Something rare and intriguing occurs tonight, something not expected to be seen in North America again until 2058, a supermoon total lunar eclipse.
Or, if you prefer its nickname, the Super Blood Wolf Moon Eclipse of 2019.
Roswell residents are in a great spot to observe the intragalactic exhibition.
“It’s location, location, location, and we’re fortunate. A lot of the United States will see the total lunar eclipse,” said Peggy Bohlin, a local educator who heads several science-related organizations in the community, including the Roswell Astronomy Club.
The club is holding a viewing event, weather permitting, from 7:30 p.m. until 11 p.m. in the lawn area of the Roswell Convention and Civic Center, 912 N. Richardson Ave.
At least three telescopes will be available for people who want a close-up look at the phenomenon, although it can be seen safely with the naked eye. People are invited to bring chairs or blankets as they watch the various stages of the eclipse.
According to the National Aeronautics and Space Administration (NASA), the moon will begin to enter partial shadows (the penumbra) about 7:36 p.m. local time (Mountain Standard Time).
It will start to enter the full shadow, or umbra, when it will start to take on its reddish hue, at about 8:33 p.m.
A total eclipse is expected around 9:41 p.m., with the moon being at its greatest eclipse at 10:12 p.m. The moon will stay in the full shadow for about an hour. It will be completely out of both the umbra and penumbra by 12:50 a.m.
While it is certainly possible for people to view the celestial show on their own, joining the members of the Astronomy Club will provide some benefits, Bohlin said. Those at the event will not only have access to telescopes, they also can learn about the eclipse and astronomy from club members.
“It is a rare occasion,” said Bohlin. “It doesn’t happen often.
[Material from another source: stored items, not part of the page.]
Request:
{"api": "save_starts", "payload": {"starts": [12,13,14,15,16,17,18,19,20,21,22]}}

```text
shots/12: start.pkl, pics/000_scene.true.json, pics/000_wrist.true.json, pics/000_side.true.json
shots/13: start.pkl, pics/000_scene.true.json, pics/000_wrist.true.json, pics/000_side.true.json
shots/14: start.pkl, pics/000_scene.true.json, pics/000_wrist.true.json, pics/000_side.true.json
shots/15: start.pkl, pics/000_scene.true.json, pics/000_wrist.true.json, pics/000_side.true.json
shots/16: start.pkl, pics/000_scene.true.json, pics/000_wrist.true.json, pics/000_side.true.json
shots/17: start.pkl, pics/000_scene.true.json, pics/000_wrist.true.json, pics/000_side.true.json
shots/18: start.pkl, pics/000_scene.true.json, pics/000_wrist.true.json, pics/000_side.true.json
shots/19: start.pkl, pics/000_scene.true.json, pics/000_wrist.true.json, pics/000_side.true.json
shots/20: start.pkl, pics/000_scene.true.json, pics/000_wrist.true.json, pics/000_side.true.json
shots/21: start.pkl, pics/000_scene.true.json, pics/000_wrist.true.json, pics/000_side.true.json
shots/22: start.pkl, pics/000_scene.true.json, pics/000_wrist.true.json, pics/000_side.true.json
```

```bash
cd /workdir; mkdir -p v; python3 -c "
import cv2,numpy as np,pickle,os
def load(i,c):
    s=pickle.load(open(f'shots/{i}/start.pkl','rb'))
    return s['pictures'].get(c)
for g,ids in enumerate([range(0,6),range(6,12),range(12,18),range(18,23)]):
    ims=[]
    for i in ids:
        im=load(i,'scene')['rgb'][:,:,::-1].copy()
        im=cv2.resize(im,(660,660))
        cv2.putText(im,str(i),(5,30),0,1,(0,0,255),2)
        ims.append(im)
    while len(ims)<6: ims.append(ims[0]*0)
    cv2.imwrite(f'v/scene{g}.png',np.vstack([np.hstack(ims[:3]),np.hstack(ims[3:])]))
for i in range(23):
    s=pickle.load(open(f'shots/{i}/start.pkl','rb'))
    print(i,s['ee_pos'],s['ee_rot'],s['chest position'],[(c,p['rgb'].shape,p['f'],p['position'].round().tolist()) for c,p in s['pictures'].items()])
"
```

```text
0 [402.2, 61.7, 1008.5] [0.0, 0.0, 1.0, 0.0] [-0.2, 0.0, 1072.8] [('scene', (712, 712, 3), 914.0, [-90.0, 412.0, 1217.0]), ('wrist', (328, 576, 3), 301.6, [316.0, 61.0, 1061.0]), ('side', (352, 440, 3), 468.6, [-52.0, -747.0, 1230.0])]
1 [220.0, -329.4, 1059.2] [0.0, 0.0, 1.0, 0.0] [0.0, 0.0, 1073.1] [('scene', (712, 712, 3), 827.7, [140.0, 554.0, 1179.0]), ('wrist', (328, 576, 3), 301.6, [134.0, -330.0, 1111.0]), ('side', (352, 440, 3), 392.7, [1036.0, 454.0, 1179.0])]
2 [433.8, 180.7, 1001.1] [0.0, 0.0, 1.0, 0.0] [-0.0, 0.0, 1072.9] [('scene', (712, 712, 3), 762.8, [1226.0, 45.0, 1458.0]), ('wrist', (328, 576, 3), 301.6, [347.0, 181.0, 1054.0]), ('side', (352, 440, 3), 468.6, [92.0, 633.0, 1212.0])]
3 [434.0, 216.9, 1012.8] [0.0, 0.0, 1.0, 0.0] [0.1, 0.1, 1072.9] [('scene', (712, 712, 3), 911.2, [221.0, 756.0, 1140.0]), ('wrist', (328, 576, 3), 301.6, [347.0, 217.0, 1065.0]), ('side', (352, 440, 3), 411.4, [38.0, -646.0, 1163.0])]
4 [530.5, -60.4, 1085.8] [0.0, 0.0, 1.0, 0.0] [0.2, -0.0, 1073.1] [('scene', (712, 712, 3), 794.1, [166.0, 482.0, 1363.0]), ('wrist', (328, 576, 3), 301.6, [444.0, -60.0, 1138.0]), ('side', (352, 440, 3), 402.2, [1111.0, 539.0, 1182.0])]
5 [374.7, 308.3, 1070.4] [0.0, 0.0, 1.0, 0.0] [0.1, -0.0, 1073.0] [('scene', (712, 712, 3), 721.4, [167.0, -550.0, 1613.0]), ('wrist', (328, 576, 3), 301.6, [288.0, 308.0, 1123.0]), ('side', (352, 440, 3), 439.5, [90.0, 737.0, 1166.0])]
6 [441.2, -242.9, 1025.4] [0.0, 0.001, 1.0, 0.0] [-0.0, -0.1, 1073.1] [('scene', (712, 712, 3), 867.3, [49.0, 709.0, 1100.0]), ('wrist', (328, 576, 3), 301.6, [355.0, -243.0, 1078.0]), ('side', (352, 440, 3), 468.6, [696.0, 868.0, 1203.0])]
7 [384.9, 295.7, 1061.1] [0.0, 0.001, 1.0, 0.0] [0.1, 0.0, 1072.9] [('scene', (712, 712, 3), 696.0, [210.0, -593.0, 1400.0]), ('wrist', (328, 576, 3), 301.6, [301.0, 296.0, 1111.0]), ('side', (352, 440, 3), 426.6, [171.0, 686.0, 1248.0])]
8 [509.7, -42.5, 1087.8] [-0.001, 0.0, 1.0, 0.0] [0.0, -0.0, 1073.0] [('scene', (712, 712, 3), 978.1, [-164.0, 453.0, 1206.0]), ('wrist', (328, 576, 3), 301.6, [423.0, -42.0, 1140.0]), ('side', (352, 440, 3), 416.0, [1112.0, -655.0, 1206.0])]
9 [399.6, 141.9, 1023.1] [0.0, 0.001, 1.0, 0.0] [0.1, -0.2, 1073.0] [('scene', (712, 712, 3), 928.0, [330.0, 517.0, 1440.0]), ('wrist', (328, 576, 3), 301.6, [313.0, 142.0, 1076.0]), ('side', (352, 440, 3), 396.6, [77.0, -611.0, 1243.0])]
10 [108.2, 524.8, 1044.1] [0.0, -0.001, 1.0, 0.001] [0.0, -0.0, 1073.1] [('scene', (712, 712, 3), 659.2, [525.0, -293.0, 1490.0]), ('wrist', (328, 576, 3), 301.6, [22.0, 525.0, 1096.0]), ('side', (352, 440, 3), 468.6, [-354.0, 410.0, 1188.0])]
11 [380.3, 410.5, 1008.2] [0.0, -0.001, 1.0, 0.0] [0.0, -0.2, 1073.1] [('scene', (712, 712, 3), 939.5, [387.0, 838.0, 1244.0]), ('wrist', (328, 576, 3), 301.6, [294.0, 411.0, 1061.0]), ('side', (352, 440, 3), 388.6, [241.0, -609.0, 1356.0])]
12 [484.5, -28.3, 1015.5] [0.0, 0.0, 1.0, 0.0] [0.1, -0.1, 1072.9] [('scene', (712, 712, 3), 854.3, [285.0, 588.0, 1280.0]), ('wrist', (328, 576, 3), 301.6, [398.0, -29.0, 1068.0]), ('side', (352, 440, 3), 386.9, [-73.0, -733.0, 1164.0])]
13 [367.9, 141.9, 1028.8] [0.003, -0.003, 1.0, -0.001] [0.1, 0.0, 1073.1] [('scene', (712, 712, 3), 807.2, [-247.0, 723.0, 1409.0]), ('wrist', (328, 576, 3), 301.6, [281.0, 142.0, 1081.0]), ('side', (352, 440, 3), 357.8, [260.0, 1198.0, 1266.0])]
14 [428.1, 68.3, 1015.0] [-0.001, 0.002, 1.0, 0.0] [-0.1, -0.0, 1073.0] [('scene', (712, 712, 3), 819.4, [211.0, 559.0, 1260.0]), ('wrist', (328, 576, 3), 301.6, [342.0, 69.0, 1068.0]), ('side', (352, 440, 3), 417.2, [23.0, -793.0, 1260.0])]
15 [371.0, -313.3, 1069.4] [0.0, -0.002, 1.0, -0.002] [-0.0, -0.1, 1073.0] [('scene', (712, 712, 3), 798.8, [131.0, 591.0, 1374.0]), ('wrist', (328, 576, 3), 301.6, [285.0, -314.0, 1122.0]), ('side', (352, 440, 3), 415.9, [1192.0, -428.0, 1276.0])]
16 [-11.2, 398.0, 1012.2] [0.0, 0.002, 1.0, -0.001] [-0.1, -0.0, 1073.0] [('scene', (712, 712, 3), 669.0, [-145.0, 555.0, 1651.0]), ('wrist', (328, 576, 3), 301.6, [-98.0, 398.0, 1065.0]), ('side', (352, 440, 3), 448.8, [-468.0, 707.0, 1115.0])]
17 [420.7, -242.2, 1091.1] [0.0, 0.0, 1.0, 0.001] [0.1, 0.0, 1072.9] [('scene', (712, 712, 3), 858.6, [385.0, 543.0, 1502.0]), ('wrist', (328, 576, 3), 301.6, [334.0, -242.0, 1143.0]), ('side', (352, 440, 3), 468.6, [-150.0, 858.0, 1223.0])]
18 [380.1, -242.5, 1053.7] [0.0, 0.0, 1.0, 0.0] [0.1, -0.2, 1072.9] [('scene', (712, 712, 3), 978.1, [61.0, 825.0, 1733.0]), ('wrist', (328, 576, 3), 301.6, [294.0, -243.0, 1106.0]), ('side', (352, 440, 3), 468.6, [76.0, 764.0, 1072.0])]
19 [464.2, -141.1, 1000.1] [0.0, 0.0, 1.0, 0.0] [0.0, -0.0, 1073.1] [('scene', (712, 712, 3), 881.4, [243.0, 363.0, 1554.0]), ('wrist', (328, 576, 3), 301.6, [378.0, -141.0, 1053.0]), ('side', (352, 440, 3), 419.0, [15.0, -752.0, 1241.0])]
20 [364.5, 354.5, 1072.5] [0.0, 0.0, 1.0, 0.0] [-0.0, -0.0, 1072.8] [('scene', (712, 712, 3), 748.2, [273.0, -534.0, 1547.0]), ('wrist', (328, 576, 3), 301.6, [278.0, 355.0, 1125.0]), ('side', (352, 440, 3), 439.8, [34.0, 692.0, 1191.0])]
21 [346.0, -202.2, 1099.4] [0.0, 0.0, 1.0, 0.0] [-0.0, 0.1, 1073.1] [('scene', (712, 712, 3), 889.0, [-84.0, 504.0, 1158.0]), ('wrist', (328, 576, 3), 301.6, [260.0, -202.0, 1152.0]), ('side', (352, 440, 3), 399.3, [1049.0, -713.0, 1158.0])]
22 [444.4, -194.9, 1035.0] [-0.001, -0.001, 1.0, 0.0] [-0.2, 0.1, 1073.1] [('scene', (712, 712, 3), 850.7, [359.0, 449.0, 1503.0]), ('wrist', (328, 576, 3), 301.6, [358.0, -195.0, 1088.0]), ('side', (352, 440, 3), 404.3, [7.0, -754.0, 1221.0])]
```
It is not only a super blood moon — yes, there are lunar eclipses — but this is a total eclipse.”
A full moon is visible each month, but a supermoon typically occurs only a few times a year. It’s when a full moon is closest to the earth during its orbit. A supermoon appears noticeably larger and brighter than a typical full moon. Supermoons also will be seen on Feb. 19, when it will be closest to the earth this calendar year, and March 21.
But, as Bohlin points out, tonight is also a total lunar eclipse, when the earth is positioned between the sun and the moon, causing the earth to block out most of the light. The next total lunar eclipse will not occur until May 26, 2021, according to the National Aeronautics and Space Administration, but people in the United States won’t be in a position to see one until May 16, 2022.
The total eclipse causes the sun’s rays to scatter and be filtered through dust, ash and other particles, causing the moon to have a reddish — or blood — color.
Now that most of the words in the nickname are explained, where does the “wolf” part of the nickname come from?
“In Native American and early Colonial times, the full moon for January was called the Full Wolf Moon,” according to the Old Farmer’s Almanac website. “It appeared when wolves howled in hunger outside the villages.”
The supermoon lunar eclipse will be visible to people in the central Pacific, North America, South America, Africa, northern Europe and northern Asia.
The Roswell Astronomy Club meets at 7 p.m. on the second Thursday of each month at the Roswell Adult and Recreation Center, 807 N. Missouri Ave. The youth group, the Roswell Junior Galaxy Club, meets at 1 p.m. on the third Saturday of the month at the Roswell Adult Center. The Astronomy Club also sponsors public moon-gazing and stargazing events about once a month when weather conditions allow, and members also bring telescopes to local festivals and educational events.
Bohlin also leads Camp Invention, a science workshop for youth, which is scheduled for June 3-7 at the New Mexico Military Institute.